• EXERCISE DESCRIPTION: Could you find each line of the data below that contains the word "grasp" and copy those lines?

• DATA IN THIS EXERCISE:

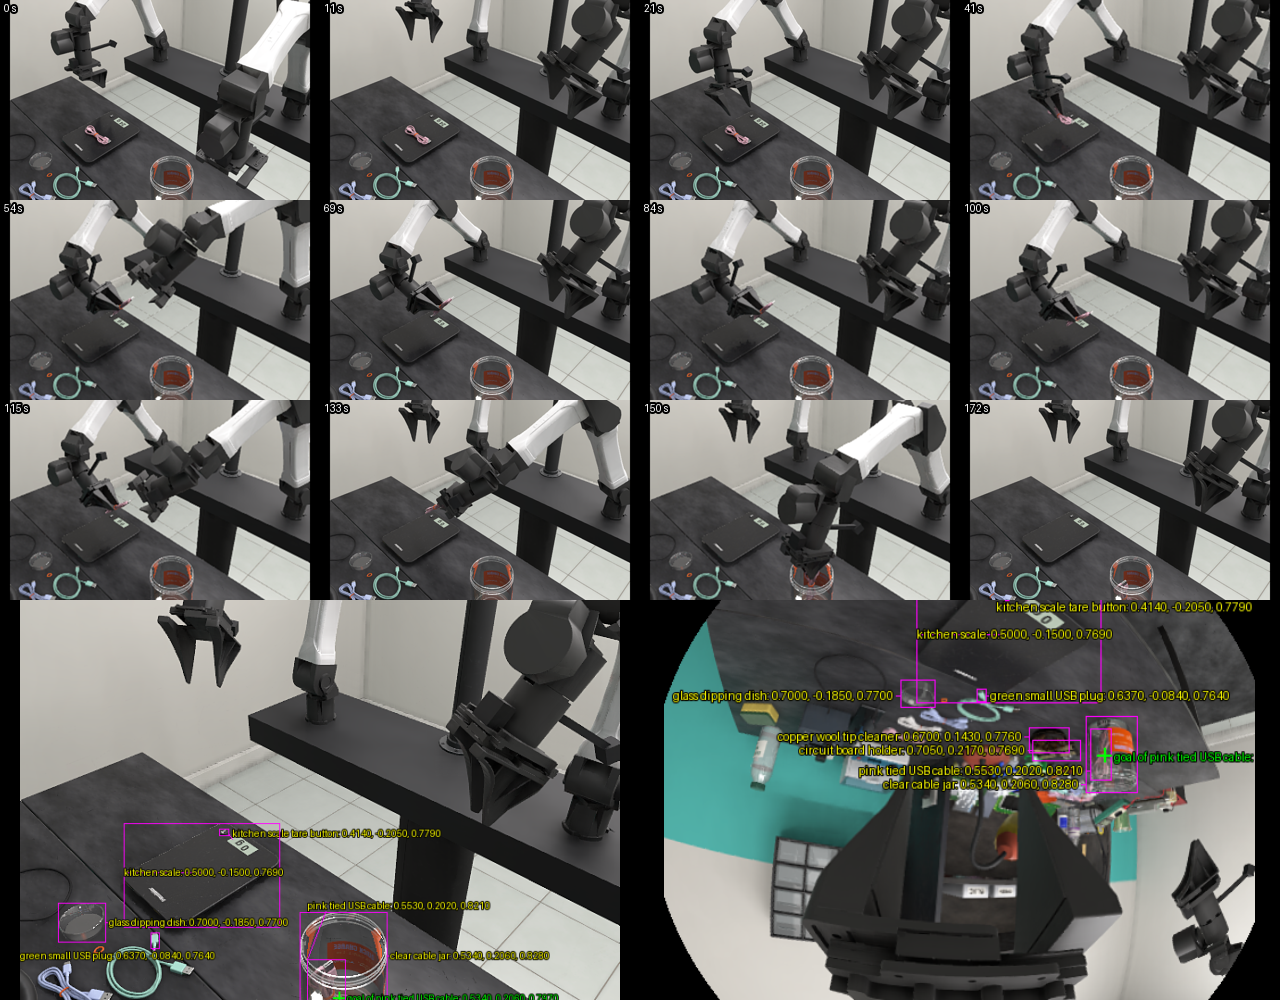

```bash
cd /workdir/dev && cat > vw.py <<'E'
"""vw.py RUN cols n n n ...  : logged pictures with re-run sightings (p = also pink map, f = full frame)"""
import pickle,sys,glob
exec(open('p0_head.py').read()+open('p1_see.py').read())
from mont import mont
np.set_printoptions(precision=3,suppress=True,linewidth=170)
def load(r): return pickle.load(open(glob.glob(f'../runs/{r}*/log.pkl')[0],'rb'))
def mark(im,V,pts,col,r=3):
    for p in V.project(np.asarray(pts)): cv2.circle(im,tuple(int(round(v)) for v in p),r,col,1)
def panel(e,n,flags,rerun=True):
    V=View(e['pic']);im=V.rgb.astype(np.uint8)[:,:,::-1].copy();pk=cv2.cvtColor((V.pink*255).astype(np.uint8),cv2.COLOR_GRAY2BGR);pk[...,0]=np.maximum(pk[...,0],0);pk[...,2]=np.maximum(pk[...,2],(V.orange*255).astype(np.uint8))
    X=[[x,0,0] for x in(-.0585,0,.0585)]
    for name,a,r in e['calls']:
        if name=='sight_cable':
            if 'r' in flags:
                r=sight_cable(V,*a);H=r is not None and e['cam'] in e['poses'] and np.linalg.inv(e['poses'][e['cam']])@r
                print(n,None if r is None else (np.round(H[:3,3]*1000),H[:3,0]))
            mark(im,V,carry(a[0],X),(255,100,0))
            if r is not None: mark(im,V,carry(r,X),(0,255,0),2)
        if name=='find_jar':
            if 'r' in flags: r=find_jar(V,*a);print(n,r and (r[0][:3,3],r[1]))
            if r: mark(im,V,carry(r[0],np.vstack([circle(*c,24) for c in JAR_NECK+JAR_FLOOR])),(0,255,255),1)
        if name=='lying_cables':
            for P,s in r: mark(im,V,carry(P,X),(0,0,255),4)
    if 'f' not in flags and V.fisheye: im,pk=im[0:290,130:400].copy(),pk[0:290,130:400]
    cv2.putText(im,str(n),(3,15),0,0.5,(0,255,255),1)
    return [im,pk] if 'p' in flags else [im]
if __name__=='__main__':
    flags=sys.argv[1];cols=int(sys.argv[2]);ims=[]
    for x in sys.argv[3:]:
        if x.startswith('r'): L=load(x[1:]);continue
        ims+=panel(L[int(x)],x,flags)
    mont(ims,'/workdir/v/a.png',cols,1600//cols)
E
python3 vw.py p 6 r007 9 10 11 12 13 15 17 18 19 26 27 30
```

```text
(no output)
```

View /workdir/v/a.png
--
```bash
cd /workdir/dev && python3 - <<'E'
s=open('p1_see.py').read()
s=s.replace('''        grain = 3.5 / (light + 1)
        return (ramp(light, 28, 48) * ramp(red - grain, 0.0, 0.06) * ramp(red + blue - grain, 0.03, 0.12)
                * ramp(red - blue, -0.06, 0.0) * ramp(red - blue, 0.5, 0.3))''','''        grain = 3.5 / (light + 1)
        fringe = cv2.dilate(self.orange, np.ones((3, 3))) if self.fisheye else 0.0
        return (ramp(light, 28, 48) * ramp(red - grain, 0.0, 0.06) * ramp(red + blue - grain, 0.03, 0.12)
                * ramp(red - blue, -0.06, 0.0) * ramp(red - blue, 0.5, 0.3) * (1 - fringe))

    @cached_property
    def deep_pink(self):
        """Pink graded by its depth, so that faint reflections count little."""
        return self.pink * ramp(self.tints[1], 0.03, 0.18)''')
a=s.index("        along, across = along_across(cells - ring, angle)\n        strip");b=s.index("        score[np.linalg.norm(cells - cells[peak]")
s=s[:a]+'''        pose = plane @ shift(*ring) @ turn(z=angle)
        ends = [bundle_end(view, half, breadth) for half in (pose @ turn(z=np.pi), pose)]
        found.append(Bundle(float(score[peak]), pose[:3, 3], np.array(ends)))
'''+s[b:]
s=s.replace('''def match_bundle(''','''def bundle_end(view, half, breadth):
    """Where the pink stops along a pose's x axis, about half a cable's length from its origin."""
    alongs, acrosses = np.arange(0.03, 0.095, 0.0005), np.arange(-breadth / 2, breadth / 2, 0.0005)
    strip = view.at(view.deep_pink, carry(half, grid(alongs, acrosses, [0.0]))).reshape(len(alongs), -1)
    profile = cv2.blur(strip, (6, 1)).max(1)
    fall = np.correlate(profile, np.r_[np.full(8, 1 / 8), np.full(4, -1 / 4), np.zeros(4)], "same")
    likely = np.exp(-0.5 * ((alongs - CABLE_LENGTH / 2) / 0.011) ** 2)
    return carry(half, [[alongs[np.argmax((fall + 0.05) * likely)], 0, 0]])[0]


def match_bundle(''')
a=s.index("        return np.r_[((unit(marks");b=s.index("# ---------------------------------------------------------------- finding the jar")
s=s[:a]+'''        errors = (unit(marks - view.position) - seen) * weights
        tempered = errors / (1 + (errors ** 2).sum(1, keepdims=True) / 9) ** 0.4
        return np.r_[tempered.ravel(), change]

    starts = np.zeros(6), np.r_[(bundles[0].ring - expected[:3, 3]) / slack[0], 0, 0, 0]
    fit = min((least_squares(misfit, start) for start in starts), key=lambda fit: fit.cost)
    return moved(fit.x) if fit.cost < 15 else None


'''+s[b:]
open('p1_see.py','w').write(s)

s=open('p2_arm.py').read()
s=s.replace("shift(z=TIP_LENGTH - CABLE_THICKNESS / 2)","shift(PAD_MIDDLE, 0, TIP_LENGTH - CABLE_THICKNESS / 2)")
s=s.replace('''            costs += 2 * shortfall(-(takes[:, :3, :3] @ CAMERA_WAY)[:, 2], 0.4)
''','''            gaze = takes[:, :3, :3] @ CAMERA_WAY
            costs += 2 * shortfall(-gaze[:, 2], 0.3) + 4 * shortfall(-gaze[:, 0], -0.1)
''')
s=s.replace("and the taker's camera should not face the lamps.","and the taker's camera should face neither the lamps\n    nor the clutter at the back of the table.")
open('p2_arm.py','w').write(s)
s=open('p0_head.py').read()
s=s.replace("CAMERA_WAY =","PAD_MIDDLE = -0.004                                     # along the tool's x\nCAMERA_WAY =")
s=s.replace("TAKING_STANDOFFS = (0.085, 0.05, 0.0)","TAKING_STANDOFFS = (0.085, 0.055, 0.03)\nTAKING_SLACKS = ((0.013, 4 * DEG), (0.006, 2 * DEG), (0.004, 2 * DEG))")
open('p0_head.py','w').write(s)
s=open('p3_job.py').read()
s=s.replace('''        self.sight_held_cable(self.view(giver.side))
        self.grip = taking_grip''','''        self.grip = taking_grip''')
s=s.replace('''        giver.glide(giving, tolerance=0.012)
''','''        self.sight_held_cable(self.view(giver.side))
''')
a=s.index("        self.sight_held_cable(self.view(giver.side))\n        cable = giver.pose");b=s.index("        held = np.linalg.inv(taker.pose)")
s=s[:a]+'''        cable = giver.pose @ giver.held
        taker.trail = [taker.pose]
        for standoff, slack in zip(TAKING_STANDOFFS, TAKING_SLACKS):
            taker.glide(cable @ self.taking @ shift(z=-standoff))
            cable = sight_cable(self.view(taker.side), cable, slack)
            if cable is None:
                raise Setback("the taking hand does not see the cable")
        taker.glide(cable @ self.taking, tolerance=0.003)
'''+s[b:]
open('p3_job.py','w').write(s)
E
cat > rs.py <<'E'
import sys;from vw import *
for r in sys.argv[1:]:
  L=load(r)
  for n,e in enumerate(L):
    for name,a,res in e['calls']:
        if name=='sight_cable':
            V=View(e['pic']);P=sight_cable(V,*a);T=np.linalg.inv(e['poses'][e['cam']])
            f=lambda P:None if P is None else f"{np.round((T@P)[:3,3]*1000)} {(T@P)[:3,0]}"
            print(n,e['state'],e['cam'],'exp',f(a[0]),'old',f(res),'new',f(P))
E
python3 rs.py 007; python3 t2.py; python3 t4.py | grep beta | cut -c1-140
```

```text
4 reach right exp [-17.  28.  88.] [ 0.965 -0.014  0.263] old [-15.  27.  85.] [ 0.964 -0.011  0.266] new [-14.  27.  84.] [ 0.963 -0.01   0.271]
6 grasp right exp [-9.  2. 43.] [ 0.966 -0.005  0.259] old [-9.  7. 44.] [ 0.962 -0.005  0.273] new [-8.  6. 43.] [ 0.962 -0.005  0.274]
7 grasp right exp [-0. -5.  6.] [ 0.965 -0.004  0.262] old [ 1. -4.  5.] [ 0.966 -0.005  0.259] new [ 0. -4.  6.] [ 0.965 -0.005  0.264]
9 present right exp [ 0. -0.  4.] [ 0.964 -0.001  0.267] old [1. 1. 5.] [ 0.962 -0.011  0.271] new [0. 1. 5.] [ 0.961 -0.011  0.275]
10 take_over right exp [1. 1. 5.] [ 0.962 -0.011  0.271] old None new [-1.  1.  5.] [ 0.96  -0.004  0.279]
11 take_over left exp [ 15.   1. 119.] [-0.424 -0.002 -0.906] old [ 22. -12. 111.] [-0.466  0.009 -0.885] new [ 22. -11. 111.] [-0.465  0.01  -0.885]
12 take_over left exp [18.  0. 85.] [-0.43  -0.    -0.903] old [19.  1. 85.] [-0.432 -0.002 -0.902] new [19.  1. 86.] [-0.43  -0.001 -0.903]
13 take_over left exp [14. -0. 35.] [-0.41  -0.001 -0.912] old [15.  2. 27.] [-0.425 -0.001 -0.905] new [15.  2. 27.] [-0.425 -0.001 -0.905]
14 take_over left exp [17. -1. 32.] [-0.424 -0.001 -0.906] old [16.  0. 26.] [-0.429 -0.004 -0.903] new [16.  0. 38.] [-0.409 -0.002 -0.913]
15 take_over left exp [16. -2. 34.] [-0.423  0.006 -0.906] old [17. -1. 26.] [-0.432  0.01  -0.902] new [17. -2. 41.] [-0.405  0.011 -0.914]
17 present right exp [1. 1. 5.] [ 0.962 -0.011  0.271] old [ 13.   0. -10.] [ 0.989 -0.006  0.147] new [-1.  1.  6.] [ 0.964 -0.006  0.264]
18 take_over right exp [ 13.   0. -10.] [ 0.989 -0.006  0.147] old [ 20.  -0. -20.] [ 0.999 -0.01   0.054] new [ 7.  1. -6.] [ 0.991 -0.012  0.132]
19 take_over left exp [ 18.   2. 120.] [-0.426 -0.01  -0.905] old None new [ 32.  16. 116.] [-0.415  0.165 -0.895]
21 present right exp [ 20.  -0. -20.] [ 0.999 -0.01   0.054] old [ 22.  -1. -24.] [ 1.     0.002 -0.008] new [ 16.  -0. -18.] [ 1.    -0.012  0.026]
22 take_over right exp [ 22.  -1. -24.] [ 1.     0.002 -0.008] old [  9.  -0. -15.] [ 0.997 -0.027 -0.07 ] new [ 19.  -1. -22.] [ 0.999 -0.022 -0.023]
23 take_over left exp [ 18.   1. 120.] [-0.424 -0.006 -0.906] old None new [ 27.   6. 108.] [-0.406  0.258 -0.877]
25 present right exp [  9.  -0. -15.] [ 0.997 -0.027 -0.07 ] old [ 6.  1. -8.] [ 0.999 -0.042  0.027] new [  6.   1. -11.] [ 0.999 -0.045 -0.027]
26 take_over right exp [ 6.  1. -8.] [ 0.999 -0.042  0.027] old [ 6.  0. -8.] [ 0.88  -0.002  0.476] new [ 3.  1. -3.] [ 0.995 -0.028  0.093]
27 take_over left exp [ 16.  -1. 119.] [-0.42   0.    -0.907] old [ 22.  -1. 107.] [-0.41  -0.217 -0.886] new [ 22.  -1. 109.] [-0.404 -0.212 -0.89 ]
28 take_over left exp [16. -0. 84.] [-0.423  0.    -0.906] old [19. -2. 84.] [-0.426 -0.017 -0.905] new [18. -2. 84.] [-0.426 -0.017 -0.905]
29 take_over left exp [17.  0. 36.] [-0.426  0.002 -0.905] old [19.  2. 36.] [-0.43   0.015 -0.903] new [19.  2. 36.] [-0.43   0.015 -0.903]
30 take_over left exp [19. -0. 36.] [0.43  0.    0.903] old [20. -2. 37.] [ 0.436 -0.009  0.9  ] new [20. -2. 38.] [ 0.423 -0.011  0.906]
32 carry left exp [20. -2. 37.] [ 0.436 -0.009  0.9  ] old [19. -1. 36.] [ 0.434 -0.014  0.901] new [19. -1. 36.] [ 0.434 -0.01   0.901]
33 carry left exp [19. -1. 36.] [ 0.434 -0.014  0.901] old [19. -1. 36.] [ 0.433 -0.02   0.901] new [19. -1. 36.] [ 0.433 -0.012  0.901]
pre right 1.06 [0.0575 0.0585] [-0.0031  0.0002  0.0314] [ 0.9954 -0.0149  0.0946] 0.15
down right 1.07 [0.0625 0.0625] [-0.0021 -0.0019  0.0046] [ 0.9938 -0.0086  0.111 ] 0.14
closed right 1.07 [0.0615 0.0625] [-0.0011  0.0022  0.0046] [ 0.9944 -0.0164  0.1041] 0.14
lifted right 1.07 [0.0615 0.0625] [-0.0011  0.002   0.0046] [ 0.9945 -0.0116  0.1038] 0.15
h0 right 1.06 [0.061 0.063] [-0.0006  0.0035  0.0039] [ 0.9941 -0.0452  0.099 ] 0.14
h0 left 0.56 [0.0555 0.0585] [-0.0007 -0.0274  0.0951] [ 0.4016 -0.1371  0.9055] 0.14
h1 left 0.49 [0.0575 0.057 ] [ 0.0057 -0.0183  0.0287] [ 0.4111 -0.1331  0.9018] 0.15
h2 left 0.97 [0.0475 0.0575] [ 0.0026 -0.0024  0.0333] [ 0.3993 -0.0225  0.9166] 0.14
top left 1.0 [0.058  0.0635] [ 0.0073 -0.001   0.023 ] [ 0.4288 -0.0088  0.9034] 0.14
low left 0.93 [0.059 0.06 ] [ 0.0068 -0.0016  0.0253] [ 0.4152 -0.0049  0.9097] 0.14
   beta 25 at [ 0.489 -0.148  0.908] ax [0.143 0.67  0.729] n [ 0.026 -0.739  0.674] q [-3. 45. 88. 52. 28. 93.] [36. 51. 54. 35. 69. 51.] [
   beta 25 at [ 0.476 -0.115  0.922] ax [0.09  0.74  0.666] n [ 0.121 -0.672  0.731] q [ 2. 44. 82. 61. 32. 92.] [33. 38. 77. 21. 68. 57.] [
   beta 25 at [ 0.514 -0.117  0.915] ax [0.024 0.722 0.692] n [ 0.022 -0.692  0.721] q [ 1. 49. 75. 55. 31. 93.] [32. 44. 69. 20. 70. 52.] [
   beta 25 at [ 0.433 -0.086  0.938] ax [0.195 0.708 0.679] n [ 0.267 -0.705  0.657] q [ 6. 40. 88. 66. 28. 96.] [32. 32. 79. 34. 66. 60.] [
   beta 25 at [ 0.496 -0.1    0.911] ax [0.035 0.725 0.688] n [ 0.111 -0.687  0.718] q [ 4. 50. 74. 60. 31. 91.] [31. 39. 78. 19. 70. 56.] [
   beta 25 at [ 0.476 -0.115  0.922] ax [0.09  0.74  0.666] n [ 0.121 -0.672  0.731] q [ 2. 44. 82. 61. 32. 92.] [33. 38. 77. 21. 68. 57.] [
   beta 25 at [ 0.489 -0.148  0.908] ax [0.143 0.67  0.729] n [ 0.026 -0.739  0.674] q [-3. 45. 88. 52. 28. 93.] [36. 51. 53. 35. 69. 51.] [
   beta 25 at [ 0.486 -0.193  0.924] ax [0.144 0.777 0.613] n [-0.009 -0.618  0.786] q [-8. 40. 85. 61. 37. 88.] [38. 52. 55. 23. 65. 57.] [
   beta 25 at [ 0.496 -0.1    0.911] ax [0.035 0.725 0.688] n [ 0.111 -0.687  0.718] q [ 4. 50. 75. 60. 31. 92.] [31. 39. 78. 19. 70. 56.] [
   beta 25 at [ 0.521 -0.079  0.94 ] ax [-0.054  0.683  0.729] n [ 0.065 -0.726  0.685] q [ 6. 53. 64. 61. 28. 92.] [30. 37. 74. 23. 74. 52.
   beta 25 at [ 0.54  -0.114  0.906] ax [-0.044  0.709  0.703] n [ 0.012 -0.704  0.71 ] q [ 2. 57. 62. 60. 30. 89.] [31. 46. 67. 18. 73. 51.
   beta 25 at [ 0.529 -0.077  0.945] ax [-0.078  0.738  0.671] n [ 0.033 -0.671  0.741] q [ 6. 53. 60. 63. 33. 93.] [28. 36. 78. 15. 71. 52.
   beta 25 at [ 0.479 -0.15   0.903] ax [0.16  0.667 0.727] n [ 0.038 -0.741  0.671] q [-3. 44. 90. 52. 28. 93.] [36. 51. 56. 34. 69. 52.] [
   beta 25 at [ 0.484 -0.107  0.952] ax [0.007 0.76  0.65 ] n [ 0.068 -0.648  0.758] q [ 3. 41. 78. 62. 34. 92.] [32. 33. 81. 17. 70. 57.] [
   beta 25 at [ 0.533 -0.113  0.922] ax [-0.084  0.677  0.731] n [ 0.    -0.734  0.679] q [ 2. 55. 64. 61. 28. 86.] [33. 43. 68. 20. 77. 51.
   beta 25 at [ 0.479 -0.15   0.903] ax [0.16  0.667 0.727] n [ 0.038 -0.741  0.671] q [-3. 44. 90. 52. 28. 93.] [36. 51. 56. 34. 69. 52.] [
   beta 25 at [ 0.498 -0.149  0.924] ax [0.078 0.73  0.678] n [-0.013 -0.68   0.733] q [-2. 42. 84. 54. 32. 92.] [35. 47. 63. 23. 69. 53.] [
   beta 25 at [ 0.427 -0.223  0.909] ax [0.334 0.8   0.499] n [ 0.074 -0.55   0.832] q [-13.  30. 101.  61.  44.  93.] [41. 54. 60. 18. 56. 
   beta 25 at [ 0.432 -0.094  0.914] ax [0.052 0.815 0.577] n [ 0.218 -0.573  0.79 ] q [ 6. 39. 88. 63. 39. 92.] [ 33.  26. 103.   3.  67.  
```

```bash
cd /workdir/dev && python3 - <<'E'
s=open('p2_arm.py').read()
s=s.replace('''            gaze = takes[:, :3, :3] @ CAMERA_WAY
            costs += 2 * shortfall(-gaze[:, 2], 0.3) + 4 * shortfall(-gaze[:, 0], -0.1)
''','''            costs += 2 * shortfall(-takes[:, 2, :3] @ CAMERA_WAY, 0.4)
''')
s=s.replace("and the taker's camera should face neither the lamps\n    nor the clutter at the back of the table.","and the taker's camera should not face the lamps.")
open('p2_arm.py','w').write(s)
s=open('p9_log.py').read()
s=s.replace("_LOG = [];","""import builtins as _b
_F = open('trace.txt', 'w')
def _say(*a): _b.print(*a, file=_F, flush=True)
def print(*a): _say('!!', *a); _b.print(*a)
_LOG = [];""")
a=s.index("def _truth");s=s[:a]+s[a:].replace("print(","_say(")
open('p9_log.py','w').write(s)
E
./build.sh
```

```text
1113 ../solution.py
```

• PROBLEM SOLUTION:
6 grasp right exp [-9.  2. 43.] [ 0.966 -0.005  0.259] old [-9.  7. 44.] [ 0.962 -0.005  0.273] new [-8.  6. 43.] [ 0.962 -0.005  0.274]
7 grasp right exp [-0. -5.  6.] [ 0.965 -0.004  0.262] old [ 1. -4.  5.] [ 0.966 -0.005  0.259] new [ 0. -4.  6.] [ 0.965 -0.005  0.264]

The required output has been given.